By Janet Raloff
In high-elevation snowy regions, the warming effects of greenhouse gases pale in comparison to those triggered by soot, new computer calculations show. The finding could help explain the accelerating pace of melting on the Tibetan Plateau, which holds the world’s largest reservoir of ice outside of the polar regions.
Located north of the Himalayan range, the plateau’s spring meltwater feeds rivers that ultimately slake much of Asia’s thirst. In recent years, spring melting has been starting earlier, triggering downstream floods and shortening the time that irrigation water is available to farmers.
Until now, most researchers attributed the earlier runoff to global warming induced by greenhouse gases such as carbon dioxide, says Yun Qian of the Department of Energy’s Pacific Northwest National Laboratory in Richland, Wash. But Qian’s team wasn’t satisfied that carbon dioxide increases were large enough to account for the pace of the spring snowmelt’s advance.
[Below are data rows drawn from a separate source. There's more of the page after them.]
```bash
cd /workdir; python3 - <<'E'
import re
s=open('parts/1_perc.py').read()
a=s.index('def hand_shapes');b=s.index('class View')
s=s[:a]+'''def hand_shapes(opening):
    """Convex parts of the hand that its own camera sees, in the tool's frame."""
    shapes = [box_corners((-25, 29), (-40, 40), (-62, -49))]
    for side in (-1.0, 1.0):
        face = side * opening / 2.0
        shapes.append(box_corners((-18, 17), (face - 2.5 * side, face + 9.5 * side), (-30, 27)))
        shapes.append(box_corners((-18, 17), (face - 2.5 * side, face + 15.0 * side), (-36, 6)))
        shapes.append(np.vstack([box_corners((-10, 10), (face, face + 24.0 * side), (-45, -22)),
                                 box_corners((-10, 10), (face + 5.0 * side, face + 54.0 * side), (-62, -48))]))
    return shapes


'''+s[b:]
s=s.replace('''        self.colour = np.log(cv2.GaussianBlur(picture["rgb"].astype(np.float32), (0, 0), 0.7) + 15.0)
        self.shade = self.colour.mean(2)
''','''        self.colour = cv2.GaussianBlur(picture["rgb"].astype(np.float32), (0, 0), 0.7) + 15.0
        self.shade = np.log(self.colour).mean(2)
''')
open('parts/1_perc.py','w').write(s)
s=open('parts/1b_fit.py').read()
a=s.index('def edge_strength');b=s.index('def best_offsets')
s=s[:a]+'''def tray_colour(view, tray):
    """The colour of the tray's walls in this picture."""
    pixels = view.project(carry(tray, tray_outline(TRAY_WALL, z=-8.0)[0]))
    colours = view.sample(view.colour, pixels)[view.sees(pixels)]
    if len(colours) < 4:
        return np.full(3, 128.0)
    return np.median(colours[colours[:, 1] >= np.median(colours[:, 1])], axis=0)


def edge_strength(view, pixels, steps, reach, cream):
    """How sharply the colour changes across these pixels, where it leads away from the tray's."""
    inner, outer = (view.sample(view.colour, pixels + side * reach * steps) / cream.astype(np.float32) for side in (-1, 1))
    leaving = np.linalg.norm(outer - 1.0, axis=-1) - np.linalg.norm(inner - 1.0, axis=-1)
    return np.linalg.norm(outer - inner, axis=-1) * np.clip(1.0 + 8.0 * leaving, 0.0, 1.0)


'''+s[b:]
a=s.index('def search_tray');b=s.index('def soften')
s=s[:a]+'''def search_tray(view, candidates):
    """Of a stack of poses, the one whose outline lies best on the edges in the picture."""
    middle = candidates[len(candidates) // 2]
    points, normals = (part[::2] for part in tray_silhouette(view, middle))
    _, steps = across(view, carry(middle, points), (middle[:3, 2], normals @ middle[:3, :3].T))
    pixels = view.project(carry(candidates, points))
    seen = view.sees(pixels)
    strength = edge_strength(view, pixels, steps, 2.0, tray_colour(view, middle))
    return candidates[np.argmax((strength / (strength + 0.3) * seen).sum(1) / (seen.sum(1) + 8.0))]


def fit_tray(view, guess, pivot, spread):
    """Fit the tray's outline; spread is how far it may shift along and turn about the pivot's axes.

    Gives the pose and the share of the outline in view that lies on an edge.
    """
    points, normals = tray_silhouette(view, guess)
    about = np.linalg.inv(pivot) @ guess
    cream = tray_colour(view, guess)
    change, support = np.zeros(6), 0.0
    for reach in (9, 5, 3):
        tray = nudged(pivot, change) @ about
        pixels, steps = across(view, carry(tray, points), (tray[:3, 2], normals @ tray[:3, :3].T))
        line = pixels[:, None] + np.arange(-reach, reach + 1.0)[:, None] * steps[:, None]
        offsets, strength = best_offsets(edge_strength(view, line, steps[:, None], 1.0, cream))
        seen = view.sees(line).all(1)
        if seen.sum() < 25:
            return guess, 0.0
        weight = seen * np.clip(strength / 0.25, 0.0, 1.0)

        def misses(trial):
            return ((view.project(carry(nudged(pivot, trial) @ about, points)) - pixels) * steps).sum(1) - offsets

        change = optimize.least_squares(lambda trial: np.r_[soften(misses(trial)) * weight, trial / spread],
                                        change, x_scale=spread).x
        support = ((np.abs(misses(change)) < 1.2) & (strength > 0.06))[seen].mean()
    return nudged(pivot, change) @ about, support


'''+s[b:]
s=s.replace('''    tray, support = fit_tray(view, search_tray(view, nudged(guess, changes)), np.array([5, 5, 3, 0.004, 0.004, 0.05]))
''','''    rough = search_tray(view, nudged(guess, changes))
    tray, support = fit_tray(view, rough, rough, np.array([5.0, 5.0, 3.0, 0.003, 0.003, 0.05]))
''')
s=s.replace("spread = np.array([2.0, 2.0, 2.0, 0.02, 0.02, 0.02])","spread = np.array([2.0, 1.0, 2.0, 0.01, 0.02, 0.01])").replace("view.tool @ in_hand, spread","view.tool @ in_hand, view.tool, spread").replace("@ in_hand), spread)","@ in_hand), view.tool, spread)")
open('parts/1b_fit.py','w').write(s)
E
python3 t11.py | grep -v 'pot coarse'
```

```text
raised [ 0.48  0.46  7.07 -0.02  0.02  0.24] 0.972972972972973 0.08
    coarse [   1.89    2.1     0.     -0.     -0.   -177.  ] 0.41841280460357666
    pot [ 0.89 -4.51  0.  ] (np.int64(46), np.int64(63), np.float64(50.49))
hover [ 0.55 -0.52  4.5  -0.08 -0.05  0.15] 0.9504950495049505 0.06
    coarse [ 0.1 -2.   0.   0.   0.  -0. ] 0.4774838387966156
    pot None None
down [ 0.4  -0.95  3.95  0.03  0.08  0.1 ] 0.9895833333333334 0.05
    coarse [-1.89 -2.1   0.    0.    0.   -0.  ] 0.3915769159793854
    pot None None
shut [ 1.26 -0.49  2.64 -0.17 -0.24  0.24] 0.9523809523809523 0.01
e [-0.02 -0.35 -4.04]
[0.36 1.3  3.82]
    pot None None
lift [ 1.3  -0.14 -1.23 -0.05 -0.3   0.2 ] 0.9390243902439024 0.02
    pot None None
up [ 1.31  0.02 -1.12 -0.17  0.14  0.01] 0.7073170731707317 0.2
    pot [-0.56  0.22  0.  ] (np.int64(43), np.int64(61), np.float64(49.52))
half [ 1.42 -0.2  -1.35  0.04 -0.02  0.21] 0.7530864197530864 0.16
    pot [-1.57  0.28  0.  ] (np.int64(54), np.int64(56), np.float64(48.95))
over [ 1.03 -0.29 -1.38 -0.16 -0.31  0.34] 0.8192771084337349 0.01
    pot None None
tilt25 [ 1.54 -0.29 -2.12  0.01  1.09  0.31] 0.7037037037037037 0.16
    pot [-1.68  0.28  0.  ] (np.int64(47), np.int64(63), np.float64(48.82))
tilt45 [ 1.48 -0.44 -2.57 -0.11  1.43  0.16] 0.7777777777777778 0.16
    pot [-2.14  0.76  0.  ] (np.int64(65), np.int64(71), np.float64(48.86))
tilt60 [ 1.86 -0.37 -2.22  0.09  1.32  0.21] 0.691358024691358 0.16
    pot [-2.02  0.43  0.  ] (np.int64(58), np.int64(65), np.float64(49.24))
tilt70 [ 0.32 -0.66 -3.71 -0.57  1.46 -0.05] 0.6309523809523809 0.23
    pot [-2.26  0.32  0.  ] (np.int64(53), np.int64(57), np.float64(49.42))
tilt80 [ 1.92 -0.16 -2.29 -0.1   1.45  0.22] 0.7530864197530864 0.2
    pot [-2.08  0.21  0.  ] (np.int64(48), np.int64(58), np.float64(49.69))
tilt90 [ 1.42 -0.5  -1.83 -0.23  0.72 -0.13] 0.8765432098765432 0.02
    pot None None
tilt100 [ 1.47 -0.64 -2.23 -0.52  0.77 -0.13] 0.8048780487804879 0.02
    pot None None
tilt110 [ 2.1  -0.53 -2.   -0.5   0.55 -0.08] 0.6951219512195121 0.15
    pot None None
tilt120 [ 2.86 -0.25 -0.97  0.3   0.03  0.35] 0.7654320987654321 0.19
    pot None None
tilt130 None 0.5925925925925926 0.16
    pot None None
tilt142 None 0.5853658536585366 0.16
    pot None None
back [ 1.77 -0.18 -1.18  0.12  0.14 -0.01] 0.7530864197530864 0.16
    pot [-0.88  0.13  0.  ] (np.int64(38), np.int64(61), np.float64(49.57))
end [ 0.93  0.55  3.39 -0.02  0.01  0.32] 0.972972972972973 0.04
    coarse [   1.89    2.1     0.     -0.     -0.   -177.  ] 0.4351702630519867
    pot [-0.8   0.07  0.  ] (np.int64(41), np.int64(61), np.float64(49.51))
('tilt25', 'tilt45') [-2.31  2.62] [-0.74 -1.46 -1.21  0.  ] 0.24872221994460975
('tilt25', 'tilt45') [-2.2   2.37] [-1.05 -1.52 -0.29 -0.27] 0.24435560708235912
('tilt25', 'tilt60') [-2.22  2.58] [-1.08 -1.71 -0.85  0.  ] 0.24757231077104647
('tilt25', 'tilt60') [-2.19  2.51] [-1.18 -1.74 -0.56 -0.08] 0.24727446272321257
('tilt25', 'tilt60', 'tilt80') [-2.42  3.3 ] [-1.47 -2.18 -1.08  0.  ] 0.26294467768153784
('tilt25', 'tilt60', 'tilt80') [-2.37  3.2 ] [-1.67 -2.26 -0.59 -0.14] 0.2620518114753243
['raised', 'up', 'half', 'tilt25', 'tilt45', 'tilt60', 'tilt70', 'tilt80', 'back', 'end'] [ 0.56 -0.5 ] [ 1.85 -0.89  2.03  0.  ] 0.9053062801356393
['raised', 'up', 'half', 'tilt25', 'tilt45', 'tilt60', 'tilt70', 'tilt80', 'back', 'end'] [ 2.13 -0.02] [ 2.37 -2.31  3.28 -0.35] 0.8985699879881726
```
So the researchers used a computer program to investigate the melting of snow covered in tiny particles of black carbon — the soot emitted by everything from cookstoves and diesel engines to coal-fired electric power plants. Like a black tarp, these dark particles absorb solar energy and warm the snow beneath. The new simulations indicate that the estimated amounts of black carbon on the Plateau can reduce snow’s reflectivity in spring by 4 to 6 percent. That’s enough to warm the average surface air temperature across the Tibetan Plateau by around 1 degree Celsius, the scientists report online March 2 in Atmospheric Chemistry and Physics.
Warming from soot is comparable to the regional warming attributable to the rise in atmospheric carbon dioxide that’s occurred since the 1700s, the researchers note. But soot’s snow melting potency is substantially higher than that of carbon dioxide — some two to five times higher, depending on the elevation and month of the year, the new study finds.
Unlike the global spread of long-lived carbon dioxide, ground-level soot’s climate impacts tend to be fairly localized — affecting snow but not soil, rock or water. The new simulations show that this effect exaggerates the impact of Asia’s monsoons, “because monsoons are driven by the temperature difference between the land and ocean,” Qian explains.
Qian cautions that the team’s newfound association between soot and melting would be limited only to snow-covered areas, and the computer program does not yet have fine enough resolution to quantify the extent of that area precisely.
Dust poses another wild card, Qian says. Satellite and other monitoring sources don’t quantify the generation and fallout of dust very well. Dust can also significantly darken snow, contributing to earlier snowmelts.
Despite such limitations, computer simulations are essential to understanding impacts of soot and other climate factors on the Tibetan Plateau, says Kenneth Hewitt of Wilfrid Laurier University in Waterloo, Canada. He has conducted field monitoring of climate impacts on ice and snow in this part of the world. “And work on the ground — especially in high Asia — is so difficult that you can’t do much of it,” he says.
Computer simulations can take soot measurements collected carefully from a small area, he says, “and extend them to a larger space, like the whole Tibetan Plateau.”
Climate scientist Teppei Yasunari at NASA Goddard Space Flight Center in Greenbelt, Md., agrees — but cautions that such computer modeling efforts are still very much a work in progress. For instance, he notes, no climate simulator can yet account well for all pollutants simultaneously — especially soot, dust and the potentially insulating role of rocky debris that has been found blanketing and perhaps reducing melting in large sections of Himalayan ice fields.